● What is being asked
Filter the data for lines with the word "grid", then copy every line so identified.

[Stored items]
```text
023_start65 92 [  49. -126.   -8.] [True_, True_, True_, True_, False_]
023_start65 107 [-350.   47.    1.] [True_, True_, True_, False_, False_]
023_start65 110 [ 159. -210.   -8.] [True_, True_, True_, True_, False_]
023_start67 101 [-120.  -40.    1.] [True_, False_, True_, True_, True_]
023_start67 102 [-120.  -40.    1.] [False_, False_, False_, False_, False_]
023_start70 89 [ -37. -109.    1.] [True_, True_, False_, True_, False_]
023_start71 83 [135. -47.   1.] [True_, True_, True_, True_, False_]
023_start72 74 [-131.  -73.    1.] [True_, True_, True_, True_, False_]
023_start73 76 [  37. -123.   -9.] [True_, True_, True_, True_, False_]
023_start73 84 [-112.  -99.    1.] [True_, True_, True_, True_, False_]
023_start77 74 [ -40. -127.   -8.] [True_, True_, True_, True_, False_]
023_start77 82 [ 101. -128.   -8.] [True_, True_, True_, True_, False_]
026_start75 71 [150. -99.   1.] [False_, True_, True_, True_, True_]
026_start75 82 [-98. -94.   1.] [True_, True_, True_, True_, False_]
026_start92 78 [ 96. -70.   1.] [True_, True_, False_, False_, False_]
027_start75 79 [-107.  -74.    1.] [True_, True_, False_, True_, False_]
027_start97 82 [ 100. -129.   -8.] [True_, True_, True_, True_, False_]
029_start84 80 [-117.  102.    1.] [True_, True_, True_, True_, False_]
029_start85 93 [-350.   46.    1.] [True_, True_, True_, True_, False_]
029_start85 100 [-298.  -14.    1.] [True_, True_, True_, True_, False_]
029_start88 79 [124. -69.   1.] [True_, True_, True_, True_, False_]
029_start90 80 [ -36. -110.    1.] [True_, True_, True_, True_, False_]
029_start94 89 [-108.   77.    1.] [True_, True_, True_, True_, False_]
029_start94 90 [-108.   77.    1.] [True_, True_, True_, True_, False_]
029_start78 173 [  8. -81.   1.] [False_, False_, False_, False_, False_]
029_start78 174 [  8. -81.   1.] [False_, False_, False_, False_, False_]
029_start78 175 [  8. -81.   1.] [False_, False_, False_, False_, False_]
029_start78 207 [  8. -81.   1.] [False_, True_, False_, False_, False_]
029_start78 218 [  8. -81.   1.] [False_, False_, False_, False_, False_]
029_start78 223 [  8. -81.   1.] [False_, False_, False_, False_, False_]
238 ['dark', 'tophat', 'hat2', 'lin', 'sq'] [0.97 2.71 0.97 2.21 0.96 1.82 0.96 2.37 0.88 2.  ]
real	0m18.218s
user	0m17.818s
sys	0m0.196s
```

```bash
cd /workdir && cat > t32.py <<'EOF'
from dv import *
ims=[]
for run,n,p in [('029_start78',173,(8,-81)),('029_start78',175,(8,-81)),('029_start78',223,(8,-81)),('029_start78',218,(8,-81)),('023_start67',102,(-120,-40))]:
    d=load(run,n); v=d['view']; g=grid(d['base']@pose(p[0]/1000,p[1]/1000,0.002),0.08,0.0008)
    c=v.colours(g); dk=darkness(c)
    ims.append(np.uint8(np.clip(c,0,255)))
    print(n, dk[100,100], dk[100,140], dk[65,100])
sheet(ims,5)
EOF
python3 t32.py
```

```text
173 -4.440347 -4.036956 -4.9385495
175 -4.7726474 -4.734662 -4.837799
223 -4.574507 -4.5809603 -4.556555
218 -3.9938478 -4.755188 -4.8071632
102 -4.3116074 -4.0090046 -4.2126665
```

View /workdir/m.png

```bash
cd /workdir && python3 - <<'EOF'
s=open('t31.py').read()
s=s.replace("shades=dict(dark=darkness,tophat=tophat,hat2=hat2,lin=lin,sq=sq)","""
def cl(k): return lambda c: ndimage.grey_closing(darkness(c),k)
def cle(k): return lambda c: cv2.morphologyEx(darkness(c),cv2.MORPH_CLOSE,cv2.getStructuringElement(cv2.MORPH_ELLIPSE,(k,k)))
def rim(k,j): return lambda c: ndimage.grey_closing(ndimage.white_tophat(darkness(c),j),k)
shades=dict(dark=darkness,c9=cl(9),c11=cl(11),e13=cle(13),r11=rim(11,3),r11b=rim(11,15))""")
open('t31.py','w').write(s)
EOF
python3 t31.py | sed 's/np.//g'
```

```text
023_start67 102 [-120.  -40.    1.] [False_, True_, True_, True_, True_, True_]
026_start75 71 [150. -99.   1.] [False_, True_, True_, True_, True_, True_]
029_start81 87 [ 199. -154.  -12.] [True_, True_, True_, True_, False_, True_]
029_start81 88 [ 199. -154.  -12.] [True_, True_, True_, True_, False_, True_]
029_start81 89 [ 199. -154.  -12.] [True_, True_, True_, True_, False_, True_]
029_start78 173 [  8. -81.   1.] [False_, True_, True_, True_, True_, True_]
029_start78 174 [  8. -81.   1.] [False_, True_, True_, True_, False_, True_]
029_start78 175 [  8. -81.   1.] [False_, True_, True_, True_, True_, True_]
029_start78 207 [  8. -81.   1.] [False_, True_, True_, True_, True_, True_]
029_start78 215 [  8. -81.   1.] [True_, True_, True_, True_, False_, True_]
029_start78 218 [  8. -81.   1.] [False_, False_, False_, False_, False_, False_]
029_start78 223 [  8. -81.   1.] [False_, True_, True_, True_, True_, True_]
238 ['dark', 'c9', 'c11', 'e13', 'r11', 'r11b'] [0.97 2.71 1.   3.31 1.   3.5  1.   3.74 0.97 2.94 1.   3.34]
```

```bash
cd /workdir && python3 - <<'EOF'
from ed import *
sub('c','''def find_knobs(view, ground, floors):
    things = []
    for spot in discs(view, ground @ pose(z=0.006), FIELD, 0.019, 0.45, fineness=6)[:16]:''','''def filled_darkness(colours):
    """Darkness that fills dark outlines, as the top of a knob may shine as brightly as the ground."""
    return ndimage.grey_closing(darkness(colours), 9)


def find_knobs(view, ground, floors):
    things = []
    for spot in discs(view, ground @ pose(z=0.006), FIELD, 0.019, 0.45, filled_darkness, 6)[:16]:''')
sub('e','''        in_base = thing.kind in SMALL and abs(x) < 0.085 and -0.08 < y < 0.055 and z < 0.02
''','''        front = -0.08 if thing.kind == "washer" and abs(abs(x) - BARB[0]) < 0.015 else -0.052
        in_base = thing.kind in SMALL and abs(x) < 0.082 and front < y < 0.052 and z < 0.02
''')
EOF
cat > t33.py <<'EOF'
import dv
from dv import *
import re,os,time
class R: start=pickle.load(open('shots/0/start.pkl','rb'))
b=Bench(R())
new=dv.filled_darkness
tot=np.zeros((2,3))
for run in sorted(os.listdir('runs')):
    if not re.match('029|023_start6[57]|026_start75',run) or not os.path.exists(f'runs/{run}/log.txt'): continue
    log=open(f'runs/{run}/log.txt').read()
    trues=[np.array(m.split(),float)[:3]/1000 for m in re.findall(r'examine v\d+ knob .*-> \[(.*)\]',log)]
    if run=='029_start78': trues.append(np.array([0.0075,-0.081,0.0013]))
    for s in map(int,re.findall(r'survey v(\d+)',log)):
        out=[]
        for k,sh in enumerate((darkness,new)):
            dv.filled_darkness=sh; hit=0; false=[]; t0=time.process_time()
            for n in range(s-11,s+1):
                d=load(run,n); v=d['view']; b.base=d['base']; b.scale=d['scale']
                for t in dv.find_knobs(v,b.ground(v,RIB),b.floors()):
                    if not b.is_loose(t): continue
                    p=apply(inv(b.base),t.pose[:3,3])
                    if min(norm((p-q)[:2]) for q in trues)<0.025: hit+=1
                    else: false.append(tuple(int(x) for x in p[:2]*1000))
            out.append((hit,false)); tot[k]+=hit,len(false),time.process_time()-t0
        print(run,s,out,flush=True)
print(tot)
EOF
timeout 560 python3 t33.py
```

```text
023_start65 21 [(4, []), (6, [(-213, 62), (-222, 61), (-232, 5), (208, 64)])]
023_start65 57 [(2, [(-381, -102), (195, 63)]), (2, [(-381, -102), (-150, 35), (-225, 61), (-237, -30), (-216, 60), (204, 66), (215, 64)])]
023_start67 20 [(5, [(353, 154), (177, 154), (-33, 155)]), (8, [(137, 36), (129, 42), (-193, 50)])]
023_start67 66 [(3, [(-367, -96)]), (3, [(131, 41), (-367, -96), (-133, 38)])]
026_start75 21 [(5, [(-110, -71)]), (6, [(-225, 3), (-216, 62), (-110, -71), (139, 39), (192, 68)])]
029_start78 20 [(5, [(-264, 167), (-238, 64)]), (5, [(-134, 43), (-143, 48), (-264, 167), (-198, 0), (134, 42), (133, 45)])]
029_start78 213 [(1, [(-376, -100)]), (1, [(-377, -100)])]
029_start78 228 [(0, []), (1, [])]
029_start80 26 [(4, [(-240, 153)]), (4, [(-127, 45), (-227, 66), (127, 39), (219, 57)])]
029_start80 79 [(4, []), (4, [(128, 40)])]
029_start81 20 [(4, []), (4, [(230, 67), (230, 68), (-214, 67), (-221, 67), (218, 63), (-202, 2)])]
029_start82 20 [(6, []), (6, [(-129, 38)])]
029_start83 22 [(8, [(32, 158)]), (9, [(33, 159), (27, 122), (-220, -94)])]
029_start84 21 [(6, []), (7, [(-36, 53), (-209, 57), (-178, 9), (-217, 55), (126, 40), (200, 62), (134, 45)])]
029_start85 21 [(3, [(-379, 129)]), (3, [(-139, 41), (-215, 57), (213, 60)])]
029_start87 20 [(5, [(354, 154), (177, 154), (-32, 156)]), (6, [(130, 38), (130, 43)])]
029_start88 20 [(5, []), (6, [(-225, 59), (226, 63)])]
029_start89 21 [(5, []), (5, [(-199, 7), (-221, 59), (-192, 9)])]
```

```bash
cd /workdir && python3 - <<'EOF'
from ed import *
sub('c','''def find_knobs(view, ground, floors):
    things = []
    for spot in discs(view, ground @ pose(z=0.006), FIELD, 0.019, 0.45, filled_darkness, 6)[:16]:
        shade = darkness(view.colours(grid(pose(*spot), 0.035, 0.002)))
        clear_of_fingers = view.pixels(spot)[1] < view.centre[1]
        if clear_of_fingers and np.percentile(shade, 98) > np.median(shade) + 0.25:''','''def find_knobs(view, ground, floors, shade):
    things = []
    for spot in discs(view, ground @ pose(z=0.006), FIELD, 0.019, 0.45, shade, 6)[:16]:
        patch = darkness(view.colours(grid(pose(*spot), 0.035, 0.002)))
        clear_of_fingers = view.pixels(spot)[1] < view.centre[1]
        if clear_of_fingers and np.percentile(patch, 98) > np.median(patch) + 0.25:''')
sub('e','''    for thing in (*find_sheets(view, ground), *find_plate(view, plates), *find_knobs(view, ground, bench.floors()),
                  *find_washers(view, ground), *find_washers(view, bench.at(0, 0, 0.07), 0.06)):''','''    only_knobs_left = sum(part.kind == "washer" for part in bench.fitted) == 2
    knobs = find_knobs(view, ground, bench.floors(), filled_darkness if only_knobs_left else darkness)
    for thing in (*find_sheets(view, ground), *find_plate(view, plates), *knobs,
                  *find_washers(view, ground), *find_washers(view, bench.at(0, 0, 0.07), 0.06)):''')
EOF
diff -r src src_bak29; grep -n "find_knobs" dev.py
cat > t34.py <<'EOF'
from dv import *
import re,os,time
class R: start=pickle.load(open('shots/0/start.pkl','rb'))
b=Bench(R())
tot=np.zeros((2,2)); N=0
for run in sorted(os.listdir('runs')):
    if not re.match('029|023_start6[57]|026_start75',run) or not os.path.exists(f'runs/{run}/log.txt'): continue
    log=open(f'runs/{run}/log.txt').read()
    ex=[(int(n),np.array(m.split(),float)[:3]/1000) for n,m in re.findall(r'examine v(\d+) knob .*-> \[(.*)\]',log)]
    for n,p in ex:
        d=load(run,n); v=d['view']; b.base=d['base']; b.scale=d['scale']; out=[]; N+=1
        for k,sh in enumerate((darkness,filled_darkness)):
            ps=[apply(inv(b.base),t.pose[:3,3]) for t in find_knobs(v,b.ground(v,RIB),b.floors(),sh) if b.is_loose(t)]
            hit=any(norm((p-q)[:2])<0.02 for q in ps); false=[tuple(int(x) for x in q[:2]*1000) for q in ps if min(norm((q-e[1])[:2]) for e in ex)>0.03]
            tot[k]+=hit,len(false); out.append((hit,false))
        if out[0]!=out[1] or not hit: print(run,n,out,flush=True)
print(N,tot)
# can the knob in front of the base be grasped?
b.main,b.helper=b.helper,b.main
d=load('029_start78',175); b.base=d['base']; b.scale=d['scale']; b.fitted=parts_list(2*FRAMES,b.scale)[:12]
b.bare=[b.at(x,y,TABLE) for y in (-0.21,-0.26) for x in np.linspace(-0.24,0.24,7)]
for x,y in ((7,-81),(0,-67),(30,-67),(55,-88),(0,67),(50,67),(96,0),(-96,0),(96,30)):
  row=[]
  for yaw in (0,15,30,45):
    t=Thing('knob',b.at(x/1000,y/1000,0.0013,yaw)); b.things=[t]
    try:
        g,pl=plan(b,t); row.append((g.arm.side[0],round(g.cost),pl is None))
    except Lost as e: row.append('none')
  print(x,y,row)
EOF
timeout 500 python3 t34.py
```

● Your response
    d=load(run,n); v=d['view']; g=grid(d['base']@pose(p[0]/1000,p[1]/1000,0.002),0.08,0.0008)
        shade = darkness(view.colours(grid(pose(*spot), 0.035, 0.002)))
        patch = darkness(view.colours(grid(pose(*spot), 0.035, 0.002)))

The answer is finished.